In the course of time the wounded man in Helena, Montana, was out of danger, and then the operation was discontinued.
Not long after this, Frank Wraxhall shot and killed the noted prize fighter Clow, in a Denver saloon, and shortly after this, his father, General Wraxhall, a noted pioneer of Colorado, died.
Since then I have lost track of the Wraxhalls.
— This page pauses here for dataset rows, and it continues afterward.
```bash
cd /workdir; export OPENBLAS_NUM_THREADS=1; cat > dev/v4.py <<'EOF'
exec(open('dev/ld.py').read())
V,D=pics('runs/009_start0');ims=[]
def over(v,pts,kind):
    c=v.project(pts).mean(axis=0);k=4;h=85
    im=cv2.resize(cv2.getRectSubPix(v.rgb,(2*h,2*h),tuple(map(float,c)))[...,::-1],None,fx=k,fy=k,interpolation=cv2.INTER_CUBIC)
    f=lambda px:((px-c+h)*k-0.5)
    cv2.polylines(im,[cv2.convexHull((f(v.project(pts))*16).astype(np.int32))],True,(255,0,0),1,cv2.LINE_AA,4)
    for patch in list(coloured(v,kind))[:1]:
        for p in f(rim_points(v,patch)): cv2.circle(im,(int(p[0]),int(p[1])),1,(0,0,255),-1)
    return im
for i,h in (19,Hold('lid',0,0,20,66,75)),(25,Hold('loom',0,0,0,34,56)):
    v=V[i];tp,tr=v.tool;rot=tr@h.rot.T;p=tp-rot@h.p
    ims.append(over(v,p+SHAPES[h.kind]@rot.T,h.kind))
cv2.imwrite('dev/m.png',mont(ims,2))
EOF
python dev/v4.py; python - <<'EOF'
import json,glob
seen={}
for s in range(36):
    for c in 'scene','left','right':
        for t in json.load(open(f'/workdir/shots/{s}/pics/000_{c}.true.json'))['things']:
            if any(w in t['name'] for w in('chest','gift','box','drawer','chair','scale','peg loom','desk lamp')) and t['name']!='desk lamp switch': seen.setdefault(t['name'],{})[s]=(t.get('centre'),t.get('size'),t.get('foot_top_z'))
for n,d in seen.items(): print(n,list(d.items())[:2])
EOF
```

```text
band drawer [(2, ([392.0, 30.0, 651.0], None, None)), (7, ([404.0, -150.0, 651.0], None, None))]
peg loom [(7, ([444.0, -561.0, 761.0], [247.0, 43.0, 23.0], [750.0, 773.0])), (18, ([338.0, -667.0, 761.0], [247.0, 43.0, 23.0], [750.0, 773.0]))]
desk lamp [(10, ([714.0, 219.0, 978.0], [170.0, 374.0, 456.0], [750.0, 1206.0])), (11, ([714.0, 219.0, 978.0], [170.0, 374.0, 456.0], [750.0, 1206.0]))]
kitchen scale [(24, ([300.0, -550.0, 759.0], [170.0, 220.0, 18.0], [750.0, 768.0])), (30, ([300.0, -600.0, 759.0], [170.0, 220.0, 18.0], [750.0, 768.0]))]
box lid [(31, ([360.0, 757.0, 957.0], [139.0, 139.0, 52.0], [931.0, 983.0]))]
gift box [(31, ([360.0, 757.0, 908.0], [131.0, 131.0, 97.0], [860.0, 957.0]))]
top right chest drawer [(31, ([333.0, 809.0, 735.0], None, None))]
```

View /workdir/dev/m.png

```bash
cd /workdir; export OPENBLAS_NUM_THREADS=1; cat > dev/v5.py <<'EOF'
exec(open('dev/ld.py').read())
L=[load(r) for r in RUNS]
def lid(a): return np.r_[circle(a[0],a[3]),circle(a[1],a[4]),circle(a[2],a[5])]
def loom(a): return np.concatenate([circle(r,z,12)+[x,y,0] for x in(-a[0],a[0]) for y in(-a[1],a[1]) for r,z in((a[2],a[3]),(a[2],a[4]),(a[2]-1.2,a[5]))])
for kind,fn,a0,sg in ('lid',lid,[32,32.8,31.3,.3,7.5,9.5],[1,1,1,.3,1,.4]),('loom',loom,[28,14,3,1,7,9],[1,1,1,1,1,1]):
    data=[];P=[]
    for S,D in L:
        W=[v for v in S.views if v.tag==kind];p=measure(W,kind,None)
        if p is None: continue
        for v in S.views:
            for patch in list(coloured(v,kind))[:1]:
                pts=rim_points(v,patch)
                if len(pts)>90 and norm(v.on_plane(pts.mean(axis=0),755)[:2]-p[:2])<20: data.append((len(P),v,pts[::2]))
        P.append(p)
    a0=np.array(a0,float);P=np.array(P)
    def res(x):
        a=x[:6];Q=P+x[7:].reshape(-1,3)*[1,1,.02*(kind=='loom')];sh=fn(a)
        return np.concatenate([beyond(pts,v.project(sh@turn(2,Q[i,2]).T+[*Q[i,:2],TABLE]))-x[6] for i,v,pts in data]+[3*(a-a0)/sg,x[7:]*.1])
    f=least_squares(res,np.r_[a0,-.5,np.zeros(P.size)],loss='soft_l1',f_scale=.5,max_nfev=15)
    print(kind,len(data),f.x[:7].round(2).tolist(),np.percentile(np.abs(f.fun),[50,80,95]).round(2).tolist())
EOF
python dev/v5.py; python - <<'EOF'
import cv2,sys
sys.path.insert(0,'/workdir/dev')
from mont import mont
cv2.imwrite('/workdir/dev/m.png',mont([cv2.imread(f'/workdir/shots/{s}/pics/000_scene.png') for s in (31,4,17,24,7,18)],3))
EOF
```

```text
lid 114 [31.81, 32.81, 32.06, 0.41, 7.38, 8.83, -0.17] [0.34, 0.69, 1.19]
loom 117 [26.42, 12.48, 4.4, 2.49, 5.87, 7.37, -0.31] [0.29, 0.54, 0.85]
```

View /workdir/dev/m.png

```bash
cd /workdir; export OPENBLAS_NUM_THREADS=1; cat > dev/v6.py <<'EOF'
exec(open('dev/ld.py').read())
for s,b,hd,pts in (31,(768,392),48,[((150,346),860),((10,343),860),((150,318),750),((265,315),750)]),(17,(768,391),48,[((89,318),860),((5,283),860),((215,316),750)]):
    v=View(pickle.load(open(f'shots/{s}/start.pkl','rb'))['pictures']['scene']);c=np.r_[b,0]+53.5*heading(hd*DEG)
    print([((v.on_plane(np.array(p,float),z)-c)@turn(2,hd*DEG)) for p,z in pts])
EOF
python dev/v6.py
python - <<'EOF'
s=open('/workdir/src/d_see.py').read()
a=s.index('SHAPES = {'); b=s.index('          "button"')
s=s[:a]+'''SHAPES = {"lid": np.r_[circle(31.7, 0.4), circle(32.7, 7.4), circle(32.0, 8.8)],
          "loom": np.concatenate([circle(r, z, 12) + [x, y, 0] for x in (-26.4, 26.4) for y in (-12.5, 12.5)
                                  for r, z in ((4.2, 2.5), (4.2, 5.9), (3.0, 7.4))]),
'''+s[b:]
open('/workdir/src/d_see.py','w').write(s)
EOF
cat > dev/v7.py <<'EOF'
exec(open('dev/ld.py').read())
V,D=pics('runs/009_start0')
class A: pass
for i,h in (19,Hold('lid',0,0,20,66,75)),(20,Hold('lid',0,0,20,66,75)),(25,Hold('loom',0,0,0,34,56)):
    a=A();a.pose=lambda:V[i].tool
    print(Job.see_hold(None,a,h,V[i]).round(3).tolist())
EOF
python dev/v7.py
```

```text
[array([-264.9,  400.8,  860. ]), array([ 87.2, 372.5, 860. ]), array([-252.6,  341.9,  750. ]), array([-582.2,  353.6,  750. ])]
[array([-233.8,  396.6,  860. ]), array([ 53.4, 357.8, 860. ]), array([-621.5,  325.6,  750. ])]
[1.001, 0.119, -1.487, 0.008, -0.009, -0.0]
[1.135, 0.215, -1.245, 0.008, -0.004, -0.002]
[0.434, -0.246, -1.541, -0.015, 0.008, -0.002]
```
Soon after finishing the Wraxhall case, I took my first sleep in the “bull-pen” at the Denver city jail; and it is rightly named the “bull-pen.” That night it contained about twenty of the worst specimens of humanity, both black and white, that it was ever my misfortune to be housed with in one small room. I envied my partner operative, Blummer, who had been put alone in a steel cage across the hall, as he was taken for a desperado, owing to the fact that he had on two big pistols and a bowie knife. I had slipped my pearl-handled pistol and bowie knife to Blummer, thinking that he had a better chance than I to get away from the city policemen who had surrounded us. But he ran into the arms of a big city “fly cop,” who took him to jail, and put him in the steel cage, while poor me, not being armed, had to go in with the drunken hobo bunch.
Blummer and I had been hiding in an ash-pit in a dark alley to catch people stealing silk from the Daniels-Fisher dry goods store. We were discovered and arrested as suspicious characters. We were certainly a tough looking pair, as we had put on the worst clothes we could find. We had orders not to disclose our identity, for fear that the policeman on that beat might be standing in with the negro watchman who was suspected of throwing the silk out of an upper story window to the thieves in the alley below. They were caught a few nights later.
Next morning Superintendent McCartney came down to the jail and fixed matters with Chief of Police Henry Grady and Lieutenant of Police James Hummer, and we were liberated.